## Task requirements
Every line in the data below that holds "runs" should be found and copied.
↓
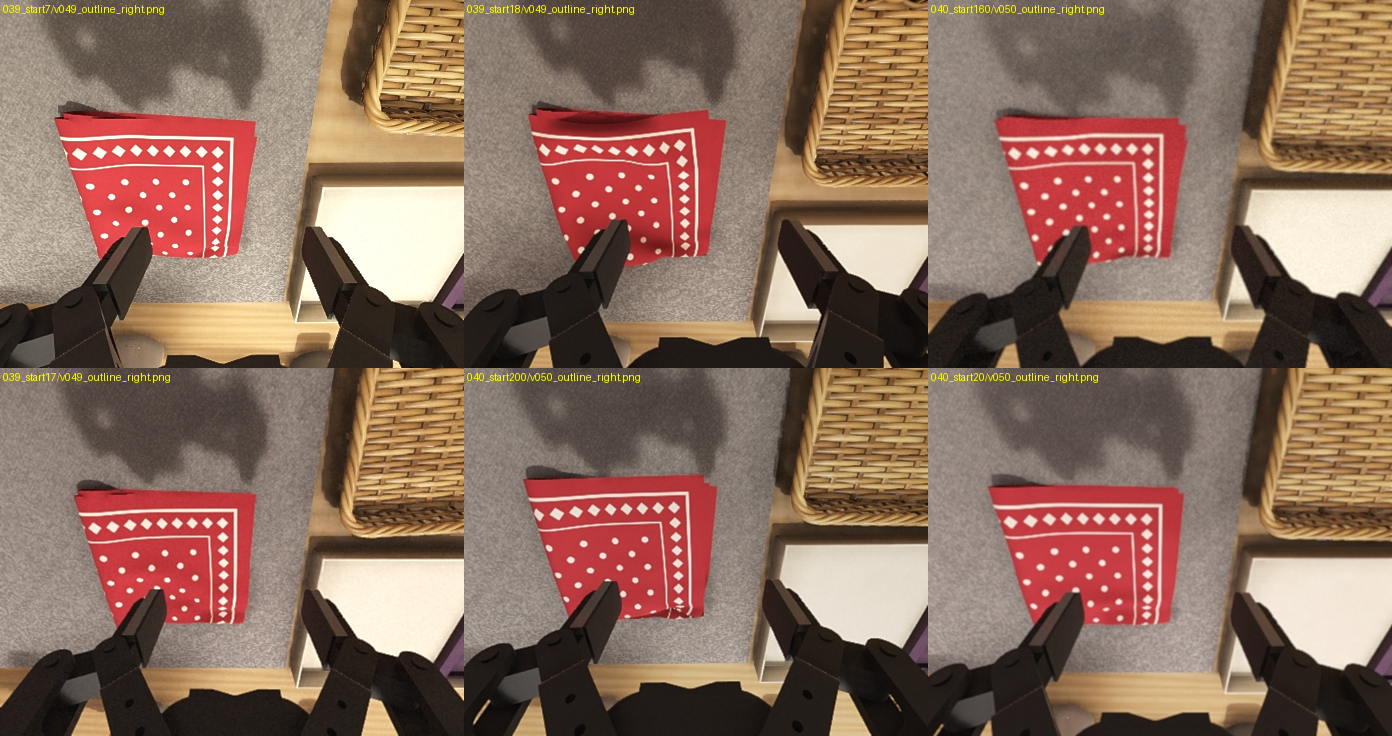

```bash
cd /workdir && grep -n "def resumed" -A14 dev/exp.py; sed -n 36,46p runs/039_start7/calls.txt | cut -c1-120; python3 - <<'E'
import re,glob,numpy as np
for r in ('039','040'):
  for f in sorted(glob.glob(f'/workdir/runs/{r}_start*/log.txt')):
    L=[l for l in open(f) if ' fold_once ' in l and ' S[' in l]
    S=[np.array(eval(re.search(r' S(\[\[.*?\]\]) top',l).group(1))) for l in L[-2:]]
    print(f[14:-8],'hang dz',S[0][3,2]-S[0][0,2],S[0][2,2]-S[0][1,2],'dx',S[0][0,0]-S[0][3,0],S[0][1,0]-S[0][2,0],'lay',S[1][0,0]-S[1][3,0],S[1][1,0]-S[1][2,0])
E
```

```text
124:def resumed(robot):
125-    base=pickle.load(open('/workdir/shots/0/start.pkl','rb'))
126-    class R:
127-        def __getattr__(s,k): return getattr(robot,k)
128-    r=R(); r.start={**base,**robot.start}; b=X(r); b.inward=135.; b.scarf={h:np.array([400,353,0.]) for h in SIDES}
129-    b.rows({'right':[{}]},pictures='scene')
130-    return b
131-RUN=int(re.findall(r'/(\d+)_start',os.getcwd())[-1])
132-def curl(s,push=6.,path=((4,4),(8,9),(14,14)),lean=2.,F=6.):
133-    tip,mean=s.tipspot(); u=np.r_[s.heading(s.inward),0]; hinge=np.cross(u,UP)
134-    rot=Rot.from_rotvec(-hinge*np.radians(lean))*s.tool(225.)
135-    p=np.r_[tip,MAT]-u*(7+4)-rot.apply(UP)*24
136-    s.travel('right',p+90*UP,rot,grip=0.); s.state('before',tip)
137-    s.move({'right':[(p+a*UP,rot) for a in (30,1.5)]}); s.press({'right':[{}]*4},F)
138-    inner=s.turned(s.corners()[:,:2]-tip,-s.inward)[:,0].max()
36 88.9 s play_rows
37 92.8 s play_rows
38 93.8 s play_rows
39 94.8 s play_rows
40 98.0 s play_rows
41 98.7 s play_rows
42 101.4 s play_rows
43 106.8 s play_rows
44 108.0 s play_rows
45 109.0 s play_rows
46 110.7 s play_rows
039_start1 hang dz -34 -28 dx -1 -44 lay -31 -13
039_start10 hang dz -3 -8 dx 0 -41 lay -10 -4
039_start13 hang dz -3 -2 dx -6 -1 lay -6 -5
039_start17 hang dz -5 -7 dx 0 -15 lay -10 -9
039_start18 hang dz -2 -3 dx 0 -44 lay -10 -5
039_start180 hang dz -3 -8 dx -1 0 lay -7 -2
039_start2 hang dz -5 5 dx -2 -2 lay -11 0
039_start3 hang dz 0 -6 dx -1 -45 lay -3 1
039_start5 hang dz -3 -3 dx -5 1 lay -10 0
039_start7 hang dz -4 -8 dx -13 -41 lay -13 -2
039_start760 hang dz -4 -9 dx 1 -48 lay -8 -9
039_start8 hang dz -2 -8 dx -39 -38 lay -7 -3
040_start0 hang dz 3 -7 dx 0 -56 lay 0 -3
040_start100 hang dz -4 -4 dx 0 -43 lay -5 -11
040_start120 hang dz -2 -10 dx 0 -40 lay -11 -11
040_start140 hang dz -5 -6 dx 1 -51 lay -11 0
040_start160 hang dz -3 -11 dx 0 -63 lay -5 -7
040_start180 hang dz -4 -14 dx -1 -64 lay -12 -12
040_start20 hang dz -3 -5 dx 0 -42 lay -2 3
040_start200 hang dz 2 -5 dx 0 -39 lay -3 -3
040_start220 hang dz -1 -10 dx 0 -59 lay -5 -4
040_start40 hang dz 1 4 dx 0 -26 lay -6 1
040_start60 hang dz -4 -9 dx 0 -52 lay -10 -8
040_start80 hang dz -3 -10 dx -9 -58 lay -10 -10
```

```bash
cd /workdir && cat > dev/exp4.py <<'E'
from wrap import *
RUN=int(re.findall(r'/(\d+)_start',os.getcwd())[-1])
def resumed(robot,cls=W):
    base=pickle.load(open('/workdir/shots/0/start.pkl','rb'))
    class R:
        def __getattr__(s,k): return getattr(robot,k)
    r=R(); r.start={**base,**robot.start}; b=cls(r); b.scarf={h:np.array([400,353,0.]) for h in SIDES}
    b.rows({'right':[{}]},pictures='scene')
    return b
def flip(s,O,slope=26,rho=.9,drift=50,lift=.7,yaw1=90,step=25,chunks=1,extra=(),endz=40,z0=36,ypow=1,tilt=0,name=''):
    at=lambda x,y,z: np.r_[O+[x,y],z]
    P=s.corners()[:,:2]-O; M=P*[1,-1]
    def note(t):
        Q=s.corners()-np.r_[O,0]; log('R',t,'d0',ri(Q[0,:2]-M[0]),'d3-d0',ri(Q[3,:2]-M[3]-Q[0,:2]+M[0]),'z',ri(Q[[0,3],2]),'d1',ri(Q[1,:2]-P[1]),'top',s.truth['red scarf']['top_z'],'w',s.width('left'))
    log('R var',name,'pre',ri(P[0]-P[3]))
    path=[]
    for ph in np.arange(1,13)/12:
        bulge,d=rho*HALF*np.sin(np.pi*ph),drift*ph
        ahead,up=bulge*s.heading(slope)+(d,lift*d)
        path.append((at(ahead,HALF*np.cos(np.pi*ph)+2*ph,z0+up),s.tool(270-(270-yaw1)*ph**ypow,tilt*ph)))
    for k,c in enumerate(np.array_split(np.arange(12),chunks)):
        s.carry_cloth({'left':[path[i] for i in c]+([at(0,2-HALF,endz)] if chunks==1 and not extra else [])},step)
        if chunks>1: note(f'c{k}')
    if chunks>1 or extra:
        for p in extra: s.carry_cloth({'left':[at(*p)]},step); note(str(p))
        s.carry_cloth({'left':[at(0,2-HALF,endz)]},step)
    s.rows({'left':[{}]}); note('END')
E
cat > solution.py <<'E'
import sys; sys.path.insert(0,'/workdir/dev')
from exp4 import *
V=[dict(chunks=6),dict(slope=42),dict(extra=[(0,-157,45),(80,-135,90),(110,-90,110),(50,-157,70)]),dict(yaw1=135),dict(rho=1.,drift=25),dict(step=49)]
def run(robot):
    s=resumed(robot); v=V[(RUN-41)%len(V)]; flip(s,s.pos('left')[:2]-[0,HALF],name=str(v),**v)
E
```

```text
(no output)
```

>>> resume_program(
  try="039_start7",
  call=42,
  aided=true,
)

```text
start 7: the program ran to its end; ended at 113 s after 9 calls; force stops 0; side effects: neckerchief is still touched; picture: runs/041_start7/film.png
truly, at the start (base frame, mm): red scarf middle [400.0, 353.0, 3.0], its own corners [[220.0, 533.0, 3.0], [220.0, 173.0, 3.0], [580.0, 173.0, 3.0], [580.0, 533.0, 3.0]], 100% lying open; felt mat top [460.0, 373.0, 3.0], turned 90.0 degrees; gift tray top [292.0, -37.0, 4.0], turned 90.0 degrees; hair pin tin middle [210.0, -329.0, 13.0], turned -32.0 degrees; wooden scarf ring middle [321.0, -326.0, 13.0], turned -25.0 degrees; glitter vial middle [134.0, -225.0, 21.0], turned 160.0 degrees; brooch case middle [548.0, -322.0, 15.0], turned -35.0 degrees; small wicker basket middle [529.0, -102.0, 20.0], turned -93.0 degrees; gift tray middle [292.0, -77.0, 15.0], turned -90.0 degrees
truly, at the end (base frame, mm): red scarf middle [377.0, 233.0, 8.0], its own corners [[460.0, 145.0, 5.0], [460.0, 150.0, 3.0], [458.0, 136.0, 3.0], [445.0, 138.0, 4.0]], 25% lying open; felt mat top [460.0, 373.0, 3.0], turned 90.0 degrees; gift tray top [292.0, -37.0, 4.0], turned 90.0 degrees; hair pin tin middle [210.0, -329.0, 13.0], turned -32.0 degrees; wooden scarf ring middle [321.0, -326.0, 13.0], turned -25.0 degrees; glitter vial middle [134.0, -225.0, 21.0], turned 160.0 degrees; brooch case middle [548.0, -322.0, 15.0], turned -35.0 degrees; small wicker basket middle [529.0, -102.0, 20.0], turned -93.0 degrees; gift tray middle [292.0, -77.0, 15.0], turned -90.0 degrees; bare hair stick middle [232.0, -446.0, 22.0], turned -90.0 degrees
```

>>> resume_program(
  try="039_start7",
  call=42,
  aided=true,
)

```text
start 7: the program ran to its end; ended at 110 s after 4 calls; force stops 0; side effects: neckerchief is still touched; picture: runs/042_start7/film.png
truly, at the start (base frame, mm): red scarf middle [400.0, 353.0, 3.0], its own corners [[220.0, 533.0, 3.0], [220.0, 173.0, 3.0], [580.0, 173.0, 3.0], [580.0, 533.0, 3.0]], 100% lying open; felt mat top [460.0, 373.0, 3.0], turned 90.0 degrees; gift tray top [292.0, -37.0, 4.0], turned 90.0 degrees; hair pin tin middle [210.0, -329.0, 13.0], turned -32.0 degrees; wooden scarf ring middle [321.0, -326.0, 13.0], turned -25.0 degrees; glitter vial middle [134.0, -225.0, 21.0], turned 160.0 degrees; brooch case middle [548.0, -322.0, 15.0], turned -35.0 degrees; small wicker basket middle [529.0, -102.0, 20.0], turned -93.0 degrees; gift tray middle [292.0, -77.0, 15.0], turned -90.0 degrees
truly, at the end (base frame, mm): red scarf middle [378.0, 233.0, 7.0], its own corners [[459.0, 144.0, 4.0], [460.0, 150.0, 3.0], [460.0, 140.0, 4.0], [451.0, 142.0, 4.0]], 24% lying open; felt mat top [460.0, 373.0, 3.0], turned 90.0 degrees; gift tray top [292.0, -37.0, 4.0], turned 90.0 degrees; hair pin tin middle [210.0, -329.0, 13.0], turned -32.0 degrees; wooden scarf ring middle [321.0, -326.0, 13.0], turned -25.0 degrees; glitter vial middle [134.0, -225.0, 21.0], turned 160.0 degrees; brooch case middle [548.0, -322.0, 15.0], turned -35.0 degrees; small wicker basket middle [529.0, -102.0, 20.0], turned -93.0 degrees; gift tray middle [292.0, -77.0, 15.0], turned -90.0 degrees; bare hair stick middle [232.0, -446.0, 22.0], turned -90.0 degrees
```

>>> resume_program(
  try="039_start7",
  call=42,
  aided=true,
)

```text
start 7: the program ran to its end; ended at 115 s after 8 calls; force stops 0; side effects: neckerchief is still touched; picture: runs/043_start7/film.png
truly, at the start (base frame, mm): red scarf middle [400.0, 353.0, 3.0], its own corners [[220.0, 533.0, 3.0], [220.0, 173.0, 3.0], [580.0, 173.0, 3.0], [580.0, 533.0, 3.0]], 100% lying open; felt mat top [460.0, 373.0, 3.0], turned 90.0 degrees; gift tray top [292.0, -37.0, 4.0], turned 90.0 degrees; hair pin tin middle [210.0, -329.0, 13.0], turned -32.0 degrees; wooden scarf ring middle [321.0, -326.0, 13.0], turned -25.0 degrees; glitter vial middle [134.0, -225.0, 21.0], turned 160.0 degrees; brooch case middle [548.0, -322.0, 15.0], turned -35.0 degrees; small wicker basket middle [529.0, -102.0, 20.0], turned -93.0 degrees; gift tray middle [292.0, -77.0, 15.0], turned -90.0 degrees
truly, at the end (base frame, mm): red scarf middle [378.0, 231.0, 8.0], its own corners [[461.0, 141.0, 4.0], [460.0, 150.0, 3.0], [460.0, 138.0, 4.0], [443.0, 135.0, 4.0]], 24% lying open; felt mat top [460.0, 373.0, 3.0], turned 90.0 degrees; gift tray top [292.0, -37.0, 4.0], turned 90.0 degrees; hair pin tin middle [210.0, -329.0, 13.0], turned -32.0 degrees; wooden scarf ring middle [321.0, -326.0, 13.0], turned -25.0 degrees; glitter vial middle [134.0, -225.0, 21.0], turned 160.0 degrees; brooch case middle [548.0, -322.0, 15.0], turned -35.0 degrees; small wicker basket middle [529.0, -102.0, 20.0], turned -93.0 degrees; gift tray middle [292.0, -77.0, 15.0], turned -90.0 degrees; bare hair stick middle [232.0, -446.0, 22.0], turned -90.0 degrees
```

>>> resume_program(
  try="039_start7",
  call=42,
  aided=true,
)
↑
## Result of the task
cd /workdir && grep -n "def resumed" -A14 dev/exp.py; sed -n 36,46p runs/039_start7/calls.txt | cut -c1-120; python3 - <<'E'
  for f in sorted(glob.glob(f'/workdir/runs/{r}_start*/log.txt')):
start 7: the program ran to its end; ended at 113 s after 9 calls; force stops 0; side effects: neckerchief is still touched; picture: runs/041_start7/film.png
start 7: the program ran to its end; ended at 110 s after 4 calls; force stops 0; side effects: neckerchief is still touched; picture: runs/042_start7/film.png
start 7: the program ran to its end; ended at 115 s after 8 calls; force stops 0; side effects: neckerchief is still touched; picture: runs/043_start7/film.png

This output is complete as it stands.